Next week is the 70th anniversary of the Borneo campaign in which hundreds of diggers died but some historians say was unnecessary.
Some of the last veterans of this largely forgotten World War II campaign gathered in Brisbane for a commemoration before travelling to Borneo.
Serving as a telegraphiston on the landing ship HMAS “Westralia,” Patrick Curtis was one of more than 70,000 Australians involved in Operation Oboe in June 1945.
About 600 died as part of the largest ever seaborne landing by Australian forces.
“Yes, it’s going to be upsetting, [it] even upsets me now thinking about it,” said 90-year-old Patrick Curtis, wiping away tears.
“They were prepared to lay their lives down for their country.”
His wife of almost 50 years, Jan, said he rarely talked about the war. Patrick helped soldiers board landing craft and then watched on from the deck.
“As they went along the beach, we could see them, and then they were strafed, a few times,” he said.
“You could see the soldiers being killed, with the Japanese planes coming in and strafing them, and knocking them over. That was a sad point.”
The landings at Tarakan, Labaun and Balikpapan are considered near textbook military operations but are eclipsed in history by the Kokoda campaign in Papua New Guinea.
“This was not an operation that was at the tip of the spear in terms of defeating Japan, this was an operation that was very controversial even at the time,” said historian Dr Peter Dean, from Australian National University. Dr Dean is the author of “1944 – 45: Victory in the Pacific,” due for release later this year.
“Tactically, while an outstanding operation, they were operationally really not that important and strategically quite questionable as well,” he said.
In June 1945, the Japanese Imperial forces were on the retreat.
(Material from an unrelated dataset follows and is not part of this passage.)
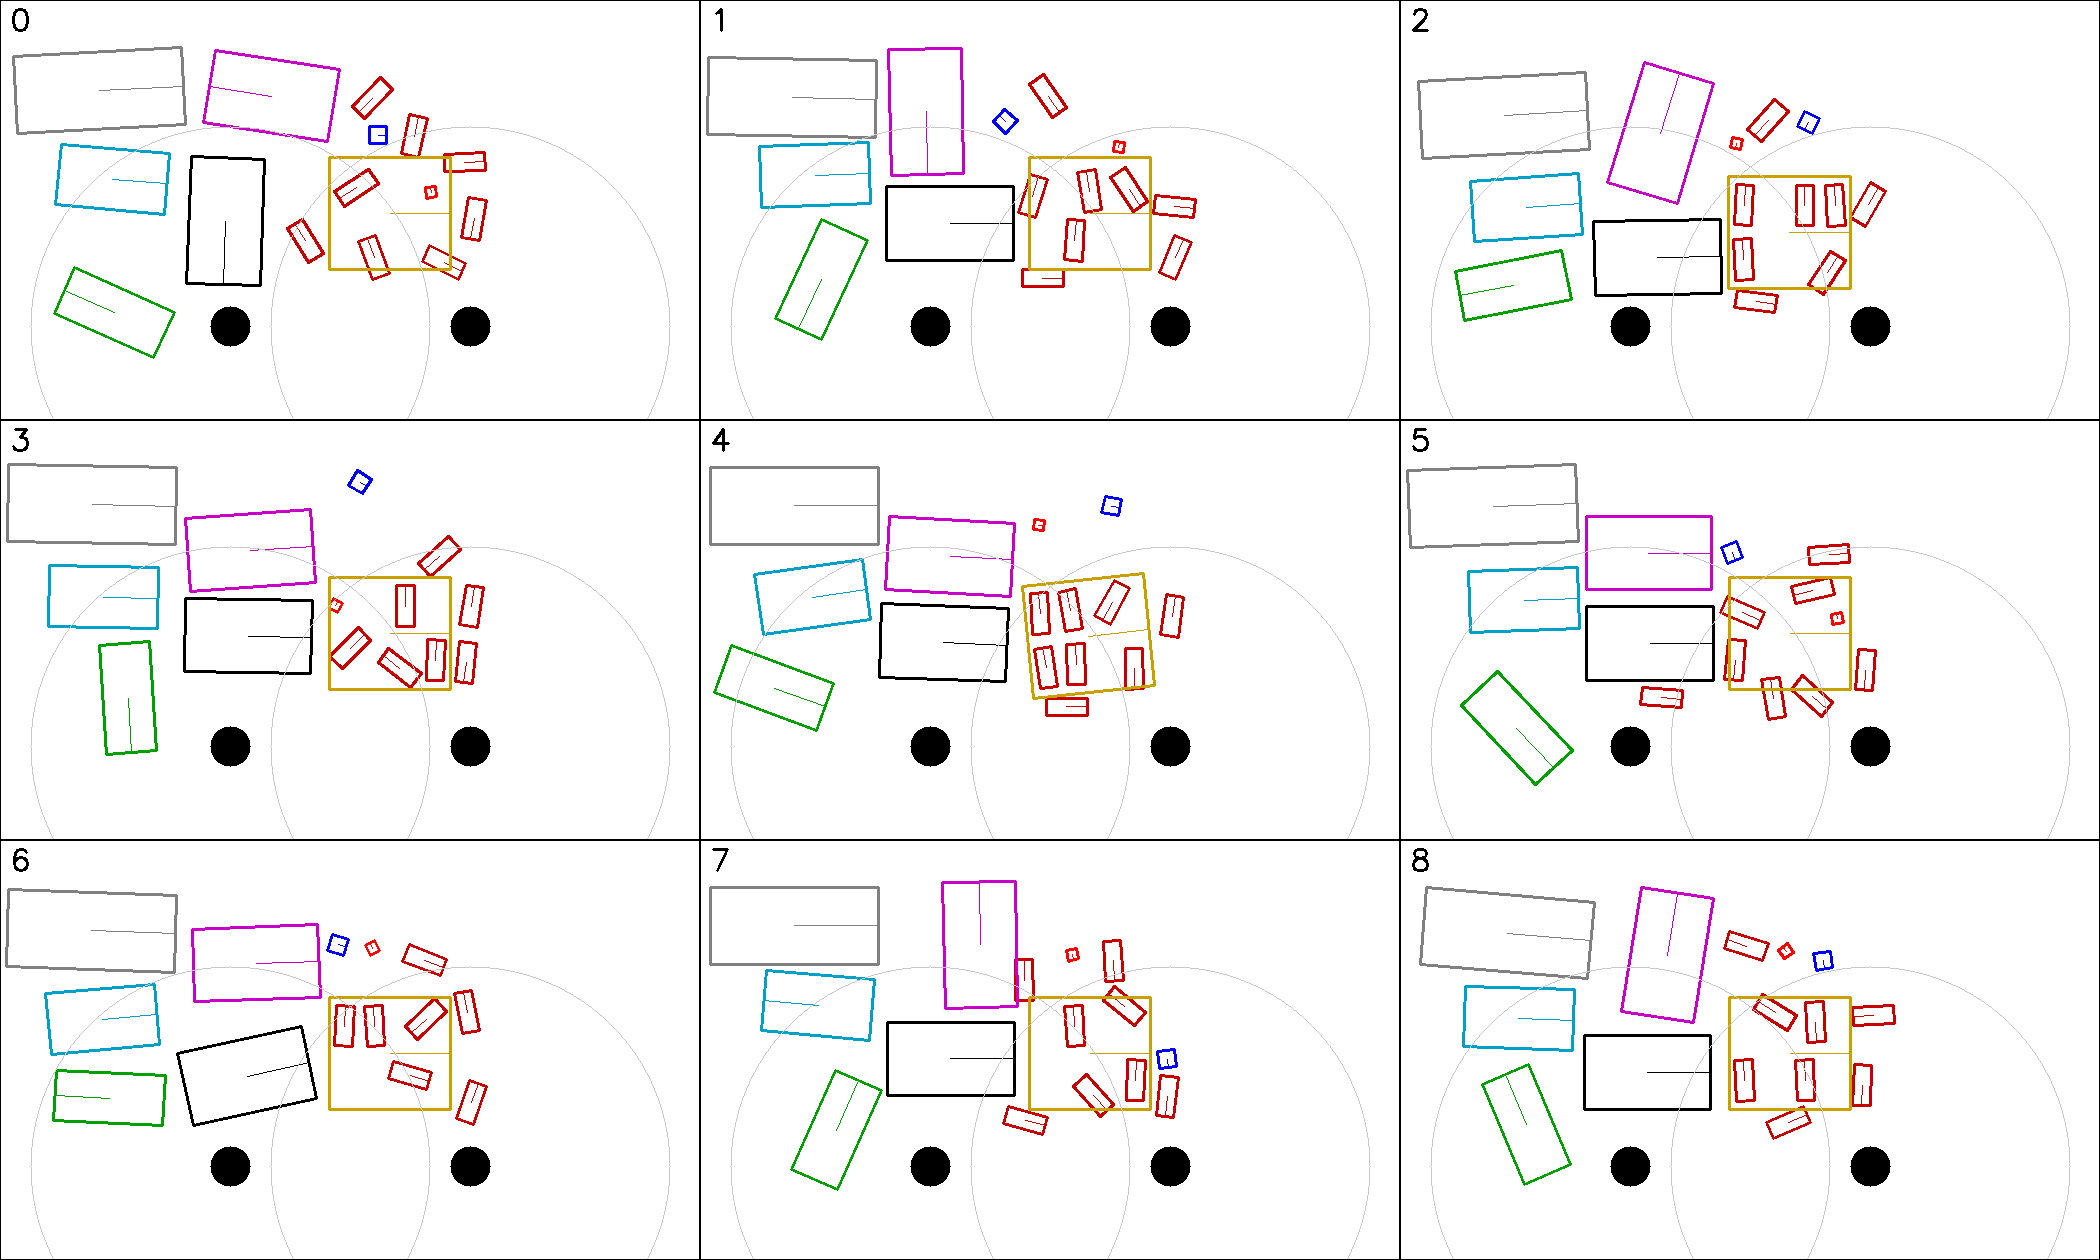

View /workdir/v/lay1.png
The Allies fought them back through Solomon Islands, Papua New Guinea and the Philippines, leaving Borneo sidelined.
“Yes, it’s going to be upsetting, [it] even upsets me now thinking about it.”
“The main reason for them going ahead was our alliance, our coalition and ensuring Australia’s place at the peace table, when those peace negotiations came up with Japan,” Dr Dean said.
It was less than two months before the United States dropped the atomic bombs on Nagasaki and Hiroshima that ended the war in the Pacific.
“By this stage of the war the fighting is fairly gritty business,” said Dr Karl James, senior historian at the Australian War Memorial.
“A lot of it is being conducted at close quarters. Yes, you have naval gun support, air strikes, flamethrowers but a lot of work is done with bayonets. It’s a very gritty business.”
The Australian 7th and 9th Division, some veterans of fighting the Germans and Italians in North African, were the main force.
Among the casualties, war hero and Victoria Cross recipient lieutenant Tom “Diver” Derrick.
“The death of Derrick was a huge blow to the Australians fighting on Tarakan,” Dr James said.
“This is a decorated soldier, he served at Tobruk and El Alamein, was awarded the Victoria Cross in New Guinea and, for many, his death highlighted the futility of the campaign.
“In the early 1940s he was possible Australia’s best known soldier in the war.”
The Australian forces were serving under the Supreme Commander of Allied forces in the South West Pacific, US General Douglas MacArthur.
“He played a very duplicitous hand. He told the Australian government [Operation Oboe] was being demand by the US Joint Chiefs of Staff and US High Command, and he was also telling US High Command the Australian government wanted this to go ahead,” Dr Dean said.
“So while there were concerns by both the US and Australian governments, it was really MacArthur who drove this ahead.”
General MacArthur’s interest in Borneo was likened to a vanity project.
“It’s a little bit of a sideshow, the operations in Borneo, and they really only came about because of MacArthur’s personal desire to liberate parts of Netherlands East Indies,” Dr James said.
For battle-scarred veterans like Patrick Curtis, those debates were no longer a concern.
By returning to Borneo for the anniversary, he just wanted to remember those lost 70 years ago on a faraway shore.
“About Borneo, I don’t think there’s anything outstanding to remember it by,” he said.